I gathered each one, tucked her bright feet,
drew her head through the kill cone’s sharp collar,
her keratin beak and the rumpled red vascular comb
that once kept her cool as she pecked in her mansion of grass.
I didn’t look into those stone eyes. I didn’t ask forgiveness.
I slid the blade between the feathers
and made quick crescent cuts, severing
the arteries just under the jaw. Blood like liquor
pouring out of the bottle. When I see the nub of heart later,
it’s hard to believe such a small star could flare
like that. I lifted each body, bathing it in heated water
until the scaly membrane of the shanks
sloughed off under my thumb.
And after they were tossed in the large plucking drum
I loved the newly naked birds. Sundering
the heads and feet neatly at the joints, a poor
man’s riches for golden stock. Slitting a fissure
reaching into the chamber,
freeing the organs, the spill of intestines, blue-tinged gizzard,
the small purses of lungs, the royal hearts,
easing the floppy liver, carefully, from the green gall bladder,
its bitter bile. And the fascia unfurling
like a transparent fan. When I tug the esophagus
down through the neck, I love the suck and release
as it lets go. Then slicing off the anus with its gray pearl
of shit. Over and over, my hands explore
each cave, learning to see with my fingertips. Like a traveller
in a foreign country, entering church after church.
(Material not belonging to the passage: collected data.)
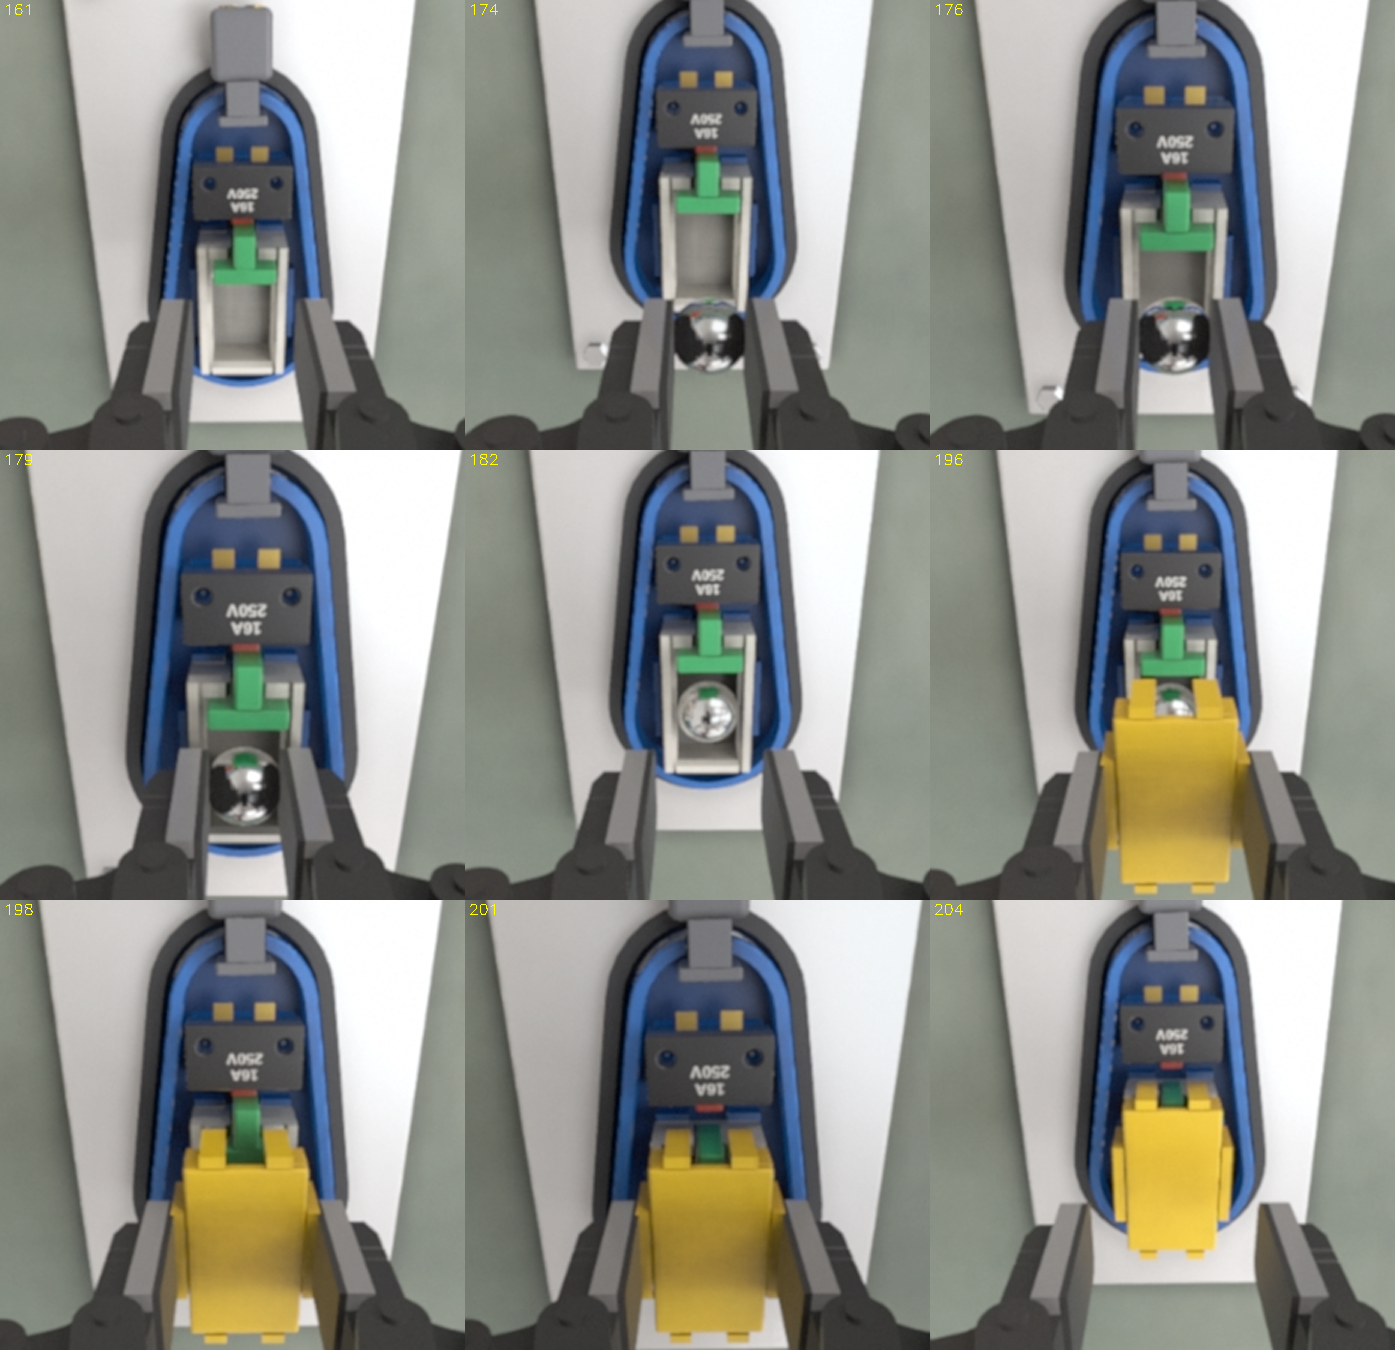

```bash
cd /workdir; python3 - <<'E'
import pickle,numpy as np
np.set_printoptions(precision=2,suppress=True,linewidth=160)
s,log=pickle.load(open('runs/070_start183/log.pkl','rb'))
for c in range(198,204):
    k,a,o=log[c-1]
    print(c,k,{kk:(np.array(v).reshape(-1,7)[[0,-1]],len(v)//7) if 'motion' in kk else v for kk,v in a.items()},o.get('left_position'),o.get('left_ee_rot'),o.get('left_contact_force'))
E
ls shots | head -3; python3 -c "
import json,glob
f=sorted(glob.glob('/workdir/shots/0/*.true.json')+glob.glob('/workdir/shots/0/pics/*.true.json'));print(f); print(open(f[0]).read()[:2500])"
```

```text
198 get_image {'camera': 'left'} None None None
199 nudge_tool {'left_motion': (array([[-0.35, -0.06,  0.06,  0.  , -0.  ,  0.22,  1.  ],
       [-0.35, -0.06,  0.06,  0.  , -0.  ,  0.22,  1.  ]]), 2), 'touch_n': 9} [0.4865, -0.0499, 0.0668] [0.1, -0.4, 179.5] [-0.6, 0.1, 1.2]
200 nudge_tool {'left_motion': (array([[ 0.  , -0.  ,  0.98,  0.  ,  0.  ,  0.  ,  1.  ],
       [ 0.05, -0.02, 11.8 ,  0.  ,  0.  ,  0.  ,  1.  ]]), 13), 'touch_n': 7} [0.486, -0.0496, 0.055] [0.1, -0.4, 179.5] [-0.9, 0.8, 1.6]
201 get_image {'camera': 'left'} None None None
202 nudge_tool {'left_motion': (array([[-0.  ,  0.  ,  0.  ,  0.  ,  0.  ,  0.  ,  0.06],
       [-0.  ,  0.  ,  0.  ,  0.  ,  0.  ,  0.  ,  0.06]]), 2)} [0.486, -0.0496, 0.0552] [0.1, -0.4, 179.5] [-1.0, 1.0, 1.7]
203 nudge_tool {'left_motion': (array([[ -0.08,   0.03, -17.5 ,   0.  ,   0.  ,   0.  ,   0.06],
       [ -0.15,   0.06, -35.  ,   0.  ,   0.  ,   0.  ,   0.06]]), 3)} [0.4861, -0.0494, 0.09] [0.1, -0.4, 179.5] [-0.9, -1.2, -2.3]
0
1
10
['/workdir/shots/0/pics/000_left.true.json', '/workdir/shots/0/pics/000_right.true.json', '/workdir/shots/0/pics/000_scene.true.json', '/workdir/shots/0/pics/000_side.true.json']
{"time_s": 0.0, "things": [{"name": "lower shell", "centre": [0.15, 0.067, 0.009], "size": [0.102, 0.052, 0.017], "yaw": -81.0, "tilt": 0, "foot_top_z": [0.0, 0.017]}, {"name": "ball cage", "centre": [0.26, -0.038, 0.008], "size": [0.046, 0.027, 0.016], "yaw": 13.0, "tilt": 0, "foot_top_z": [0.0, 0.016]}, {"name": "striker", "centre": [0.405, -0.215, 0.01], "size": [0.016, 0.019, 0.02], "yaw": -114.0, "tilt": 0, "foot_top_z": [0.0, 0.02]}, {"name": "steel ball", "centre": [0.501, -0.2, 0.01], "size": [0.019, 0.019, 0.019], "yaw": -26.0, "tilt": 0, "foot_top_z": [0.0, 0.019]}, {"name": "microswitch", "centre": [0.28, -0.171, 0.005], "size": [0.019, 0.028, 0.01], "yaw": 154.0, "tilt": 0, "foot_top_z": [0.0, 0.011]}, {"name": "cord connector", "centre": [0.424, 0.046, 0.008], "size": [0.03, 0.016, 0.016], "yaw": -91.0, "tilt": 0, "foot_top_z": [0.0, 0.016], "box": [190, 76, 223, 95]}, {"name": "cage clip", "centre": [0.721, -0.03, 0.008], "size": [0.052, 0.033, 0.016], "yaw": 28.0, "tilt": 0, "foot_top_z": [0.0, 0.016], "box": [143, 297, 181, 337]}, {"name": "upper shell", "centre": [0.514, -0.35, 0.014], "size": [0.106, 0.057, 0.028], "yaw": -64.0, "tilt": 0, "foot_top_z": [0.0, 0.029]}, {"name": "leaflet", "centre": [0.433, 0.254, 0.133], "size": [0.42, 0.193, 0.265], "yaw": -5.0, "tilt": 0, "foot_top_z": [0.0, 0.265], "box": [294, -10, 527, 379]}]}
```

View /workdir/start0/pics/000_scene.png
In every one the same figures of the Madonna, Christ on the Cross,
which I’d always thought was gore
until Marie said to her it was tender,
the most tender image, every saint and political prisoner,
every jailed poet and burning monk.
But though I have all the time in the world
to think thoughts like this, I don’t.
I’m empty as I rinse each carcass,
and this is what I love most.
It’s like when the refrigerator turns off and you hear
the silence. As the sun rose higher
we shed our sweatshirts and moved the coolers into the shade,
but, other than that, no time passed.
I didn’t get hungry. I didn’t want to stop.
I was breathing from some bright reserve.
We twisted each pullet into plastic, iced and loaded them in the cars.
I loved the truth. Even in just this one thing:
looking straight at the terrible,
one-sided accord we make with the living of this world.
At the end, we scoured the tables, hosed the dried blood,
the stain blossoming through the water.